El calor de la arena bajo mi piel y el sonido suave de las olas hicieron su magia terapéutica, tanto, que en algún momento de la conversación con Isabel me quedé dormida. Sentí una caricia suave en la mejilla y, al abrir los ojos, me encontré con los de Duarte, azules como las aguas de Tróia, la isla a la que me había traído y que me había permitido olvidar, aunque fuera por un instante, el caos que era mi vida.
Era bastante guapo. El sol realzaba su piel tostada y hacía que su mirada pareciera aún más intensa. Y ese olor… era de esos hombres cuyo perfume, escogido al milímetro, te atrapa sin pedir permiso.
La isla era una maravilla. Fondeamos cerca de una de las playas y compartimos un aperitivo en cubierta. Isabel se había provisto de un tentempié de exquisiteces con quesos, pequeños pasteles de bacalao, pan, frutas… Después llegó la playa, con su arena blanca y cálida, tan perfecta que parecía irreal. Si el cielo existía, debía estar bajo mis pies en aquel momento. Cerré los ojos un segundo para agradecerlo en silencio y al abrirlos estaba la mano de Duarte, tendida para ayudarme a levantarme: Isabel y Alfonso nos esperaban para almorzar.
La vuelta fue aún más espectacular. Después de un almuerzo delicioso en un pequeño restaurante con unas vistas al mar –marisco fresco, pescado y una calma inesperada– regresamos con la puesta de sol a nuestra espalda. El día había sido uno de los buenos; sin embargo, aparte de alguna mirada fugaz, no vi nada que me hiciera pensar que Duarte estuviera interesado en mí. No me preocupó demasiado: di por hecho que el beso del aeropuerto había sido un arrebato del que quizás se había arrepentido. Eso mismo le comenté a Branca cuando me preguntó por cómo había ido el día.

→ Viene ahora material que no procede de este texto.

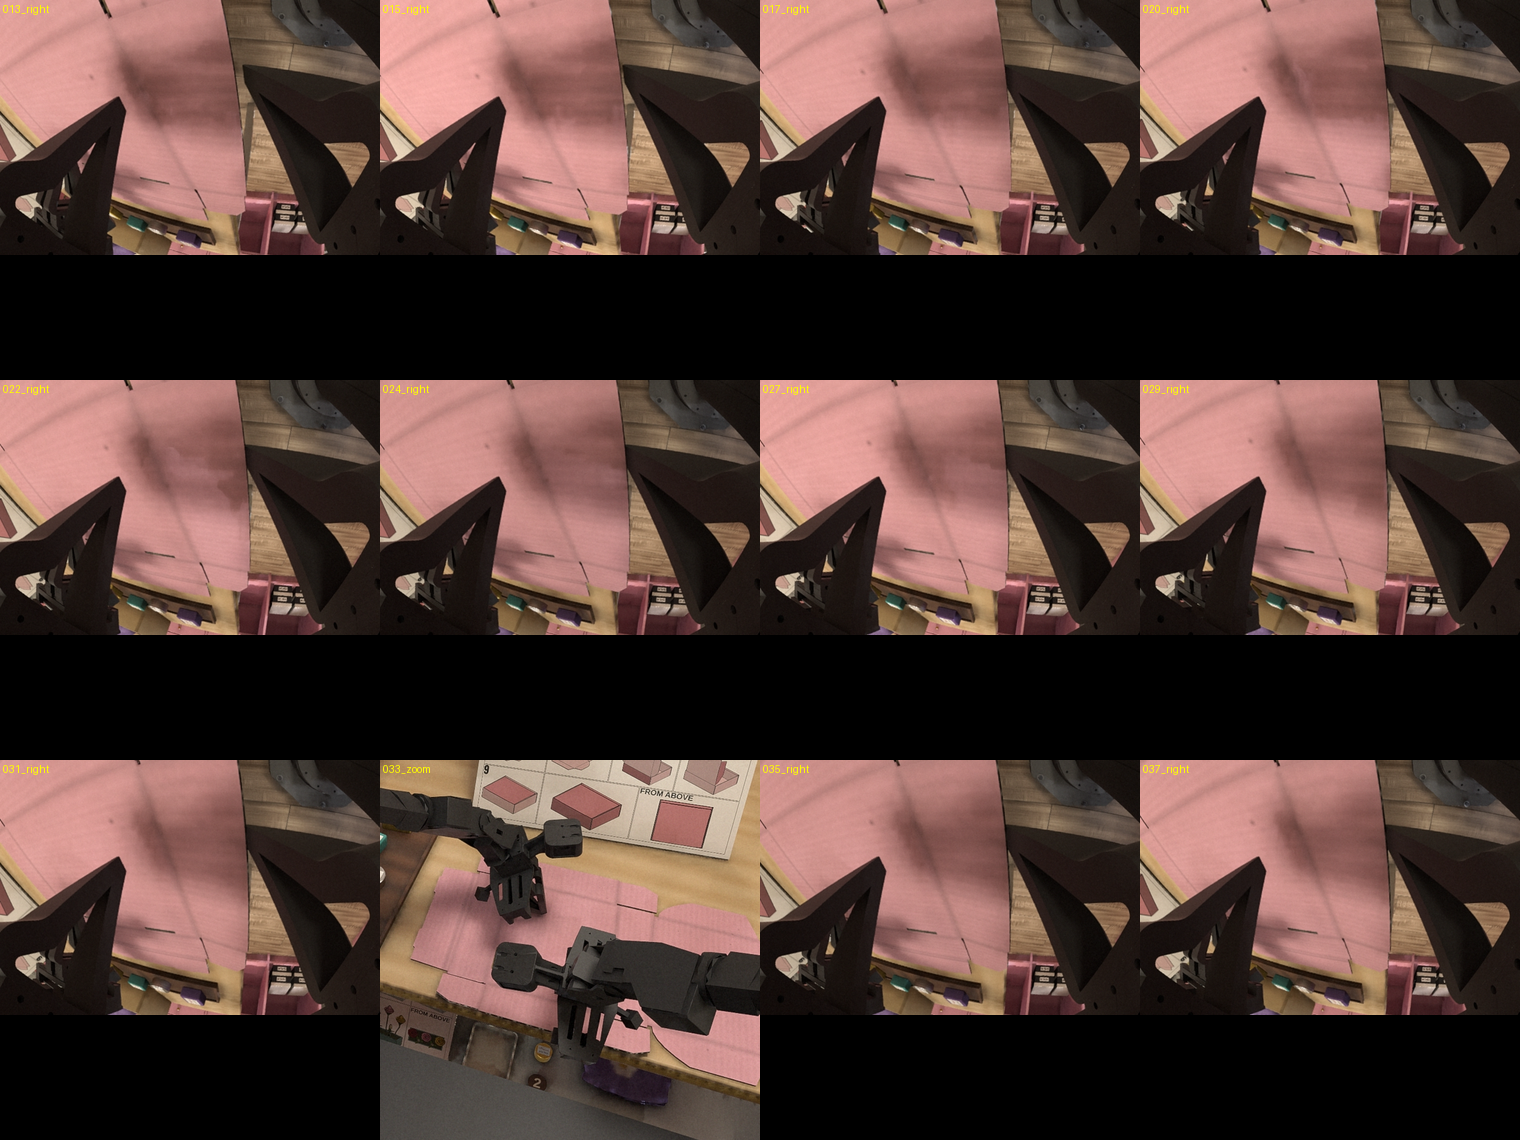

–Creo que vamos a ser muy buenos amigos, Branca. Ha sido un día para recordar. Sus tíos fueron muy amables y él también.
–¿Estás segura? Nadie te besa nada más conocerte, te escribe mil mensajes y, casi sin conocerte, te invita a un día en yate con sus tíos. Quizás, se esté tomando su tiempo… Conozco de vista a sus tíos del club al que voy a nadar y he preguntado a algunas amigas comunes. Además –aquí donde me ves– he hecho mi pequeña investigación en redes para quedarme tranquila. Son una pareja estupenda y no tienen hijos, así que quieren a este chico tuyo como si fuera suyo; sin embargo, él viene poco por aquí.
–Es fotoperiodista. Ya te lo dije: se pasa la vida viajando. Según su tía, siempre fue como un rabo de lagartija, incapaz de estar quieto en un sitio. Por lo pronto, se ha ofrecido a llevarme a casa de la abuela, ya que casualmente tiene que ir a Vigo a firmar unos papeles y le viene de paso.
–Pues para no querer nada, lo veo muy servicial. Tampoco me habías dicho que era tan guapo.
–No me he fijado, la verdad –dije mientras me reía–. Apenas me he dado cuenta de que tiene cara de modelo y cuerpo de atleta…
–Seguro, ¿cómo darse cuenta de algo así?
–Tampoco influye para nada que tenga buena conversación y que lo mismo pilote un barco que haga reportajes de guerra. Al fin y al cabo, sólo somos amigos.
–Claro… amigos –repitió Branca, con una sonrisa que decía lo contrario–. Amigos que se besan el primer día. ¡Muy típico! –añadió mientras se alejaba hacia la cocina.